A produção industrial, porém, teve queda mais acentuada: de 1,4% em junho, na comparação com maio - quarta redução seguida. A indústria tem sido afetada pela desaceleração econômica no País, calendário apertado pela Copa, e mais recentemente pela crise argentina e seu impacto no setor automotivo. A exportação de veículos brasileiros para a Argentina caiu 36% entre janeiro e julho, segundo o Ministério de Desenvolvimento.
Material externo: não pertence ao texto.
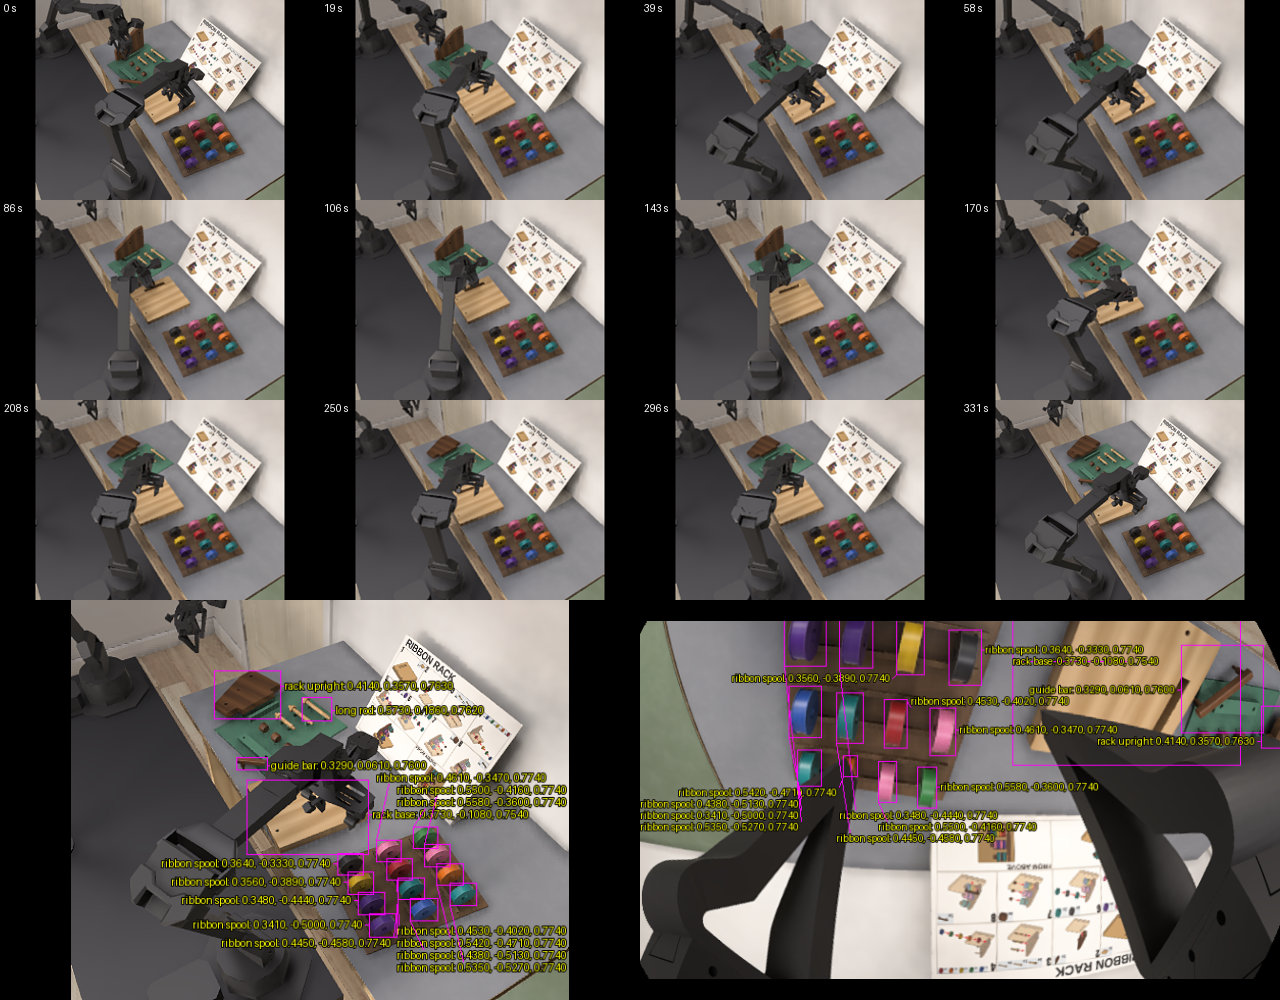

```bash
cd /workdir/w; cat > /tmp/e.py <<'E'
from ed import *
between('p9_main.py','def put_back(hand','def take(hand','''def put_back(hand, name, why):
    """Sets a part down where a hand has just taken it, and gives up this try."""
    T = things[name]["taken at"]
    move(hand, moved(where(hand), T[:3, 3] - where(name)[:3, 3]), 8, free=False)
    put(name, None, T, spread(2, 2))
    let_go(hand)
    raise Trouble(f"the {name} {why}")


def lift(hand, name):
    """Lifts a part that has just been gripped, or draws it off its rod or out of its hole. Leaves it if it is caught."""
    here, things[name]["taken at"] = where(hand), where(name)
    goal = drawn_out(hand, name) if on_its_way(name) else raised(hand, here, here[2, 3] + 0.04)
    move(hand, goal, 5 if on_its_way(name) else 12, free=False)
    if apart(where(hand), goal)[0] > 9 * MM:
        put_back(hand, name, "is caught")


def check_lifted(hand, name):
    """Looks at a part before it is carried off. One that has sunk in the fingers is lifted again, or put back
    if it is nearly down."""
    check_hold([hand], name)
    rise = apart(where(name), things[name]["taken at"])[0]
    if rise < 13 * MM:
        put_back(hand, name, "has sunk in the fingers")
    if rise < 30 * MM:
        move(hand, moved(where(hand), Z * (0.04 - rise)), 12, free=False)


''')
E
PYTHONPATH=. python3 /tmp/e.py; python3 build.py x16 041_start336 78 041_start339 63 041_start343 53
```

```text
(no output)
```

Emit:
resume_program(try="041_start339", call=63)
O Cadastro Geral de Empregados e Desempregados (Caged) já tinha mostrado que a indústria havia puxado a piora no emprego formal em junho, com fechamento de 28,6 mil postos, seguida pela construção civil (-12 mil) e o comércio (-7 mil). Junho teve o menor saldo de criação de vagas com carteira assinada para esse mês desde 1998.

EMPREGO X PRODUÇÃO
Segundo o IBGE, a indústria já fechou 2,3% das vagas nos primeiros quatro meses deste ano, enquanto a produção diminuiu 2,6%. Na comparação com junho de 2013, o emprego industrial teve redução de 3,1% nas vagas de trabalho, enquanto a produção recuou 6,9%.
Para ajustar o quadro funcional à queda na produção várias empresas preferiram dar férias coletivas a demitir. Foi o caso da Whirpool, dona das marcas Brastemp e Consul de linha branca, que deu férias para um terço dos 15 mil funcionários. A empresa estuda adotar mais férias coletivas até o final do ano. Com isso, o custo unitário da produção tem aumentado.
No ano (até junho), enquanto as demissões foram de 2,3% dos postos, o número de horas pagas recuou mais: 2,9%. Já a folha de pagamento real subiu 1,3%.
A redução nas horas pagas indica que a recuperação do emprego no setor deve demorar a ocorrer. Isso porque as indústrias primeiro trabalham em regime de hora extra quando a produção aumenta, para após contratar. O IBGE observou ainda que a folha de pagamento real teve recuo de 2,4% de maio para junho. Em relação a junho de 2013, a queda foi de 0,3%.